Partir à la découverte d’un film de Pete Docter est toujours une expérience pleine d’émotions. Il avait su insuffler l’humanité aux monstres dans Monstres & cie, nous émouvoir au fil d’un processus de deuil douloureux dans La-Hautavant de nous conter les mécanismes des émotions dans Vice-Versa. Sur le papier, son dernier-né Soul a de nombreuses affinités avec son précédent travail mais lorsque les larmes laissent place au générique de fin, le constat est sans appel : Pete Docter et son équipe dépassent une fois encore les limites de l’expérience cinématographique. Soul est une ode sublime à la vie, aux petites attentions et au potentiel ordinaire de chacun, en faisant résonner l’âme et le jazz dans un titre si évocateur.
Résumé : Passionné de jazz et professeur de musique dans un collège, Joe Gardner a enfin l’opportunité de réaliser son rêve : jouer dans le meilleur club de jazz de New York. Mais un malencontreux faux pas le précipite dans le « Grand Avant » – un endroit fantastique où les nouvelles âmes acquièrent leur personnalité, leur caractère et leur spécificité avant d’être envoyées sur Terre.

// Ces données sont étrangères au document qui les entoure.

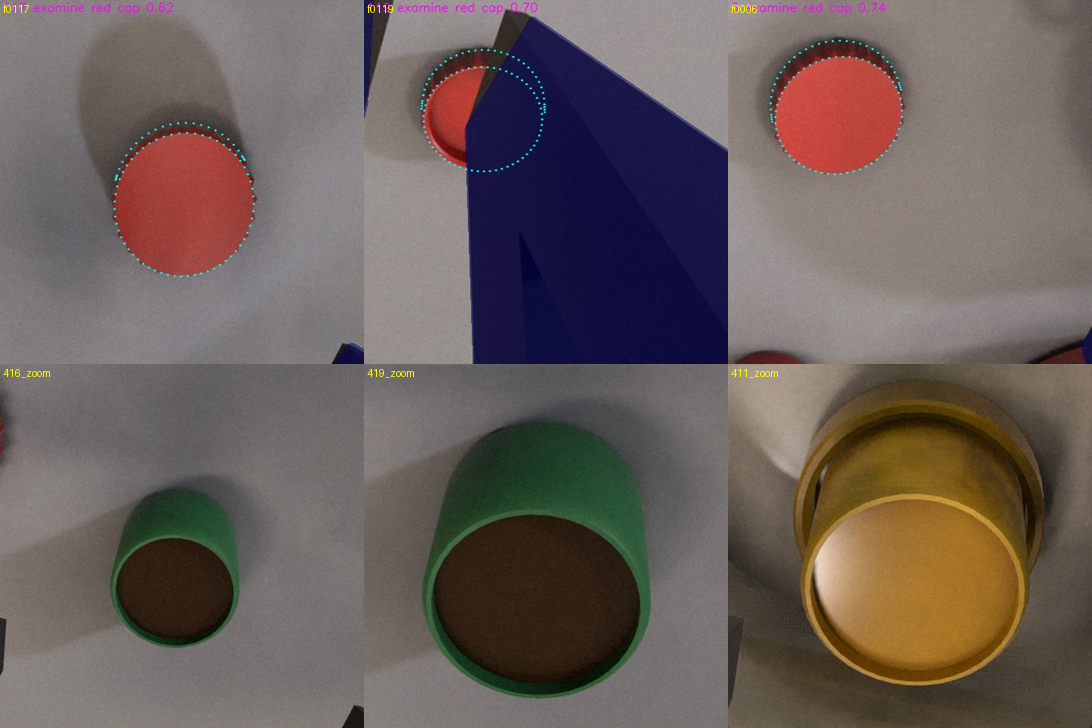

Graphiquement irréprochable (c’est à se demander si les équipes créatives de chez Pixar Animation Studios arrêteront un jour de repousser les limites entre animation et réalisme), le long-métrage américain est le fruit d’une hybridation charmante entre l’ultra-réalisme d’un décor urbain pour suivre la vie du professeur de musique, Joe Gardner, et la stylisation cartoonesque du « Grand Avant », cœur des âmes en devenir. Au perfectionnement graphique du premier (la gestion de la lumière dans une rue américaine ou dans un club de jazz en sous-sol est remarquable et fascinante) s’ajoute l’inventivité du second à l’image des dirigeants au cœur du Grand Avant qui font évidemment penser à la Linéa, cette série des années 70 chapeautée par l’italien Osvaldo Cavandoli. Malléables à souhait, ces personnages homonymes (ils portent tous le nom de « Jerry ») savent aussi s’imbriquer dans les décors plus réalistes du film lorsque l’un d’eux entreprend une quête dans notre monde réel. Mais que serait une si belle coquille animée sans un scénario aux contours affinés ?
Peu de choses, cela est vrai, et nous sommes loin de la magnifique coquille un peu vide qu’était Le Voyage d’Arlo de Peter Sohn. Fort heureusement, le récit concocté par Pete Docter, Mike Jones et Kemp Powers est subtilement construit pour déclencher l’inévitable effusion lacrymale de spectateurs plus âgés que d’ordinaire. S’il est évident que les plus jeunes sauront apprécier les tribulations colorées des personnages dans le Grand Avant, force est de constater que Soul s’adresse avant tout aux plus grands. Avec son propos humaniste et méditatif, le film devient une véritable ode au carpe diem que la société moderne nous empêche parfois d’atteindre. Même si le récit comporte son lot de twists amusants qui impliqueront les jeunes spectateurs, à l’image de la situation caustique entre Joe et un chat thérapeutique, le cœur du récit n’en reste pas moins chargé en symboliques dès lors que le film passe la frontière spirituelle.
D’ailleurs, l’intelligence du récit est tenu jusqu’au plan final, après un climax subtilement touchant au contact d’un piano faisant ressurgir les souvenirs. Au lieu de traîner en longueur en dévoilant le devenir de chacun, le film privilégie une fin ouverte abrupte qui laisse pensif et invite à repenser notre propre manière de voir le monde. Dans Soul, simplicité ne rime pas avec facilité mais avec bien-être. Cette pureté narrative se retrouve quelque part dans les deux bandes originales conjointes composées par Jon Batiste pour les partitions jazz et par le duo Trent Reznor et Atticus Ross pour le « Grand Avant ». La douceur des mélodies déposées sur les instruments peut ainsi laisser place à la poésie des sentiments… Sans ambages, la mise en scène et ses accompagnants scénaristiques et sonores bâtissent une oeuvre sensorielle.
Vous l’aurez compris, le dernier projet en date des studios Pixar Animation Studios est l’incarnation même du chef d’œuvre animé. Exigeant sur tous les plans tout en privilégiant paradoxalement la simplicité narrative et musicale, visuellement bluffant et définitivement essentiel pour conclure cette année si éprouvante, Soul se hisse d’ores et déjà dans le top cinq des plus grandes réussites du studio. Dire que l’on attend avec impatience le prochain univers de Pete Docter est un véritable euphémisme tant sa filmographie est exempt de mauvais films.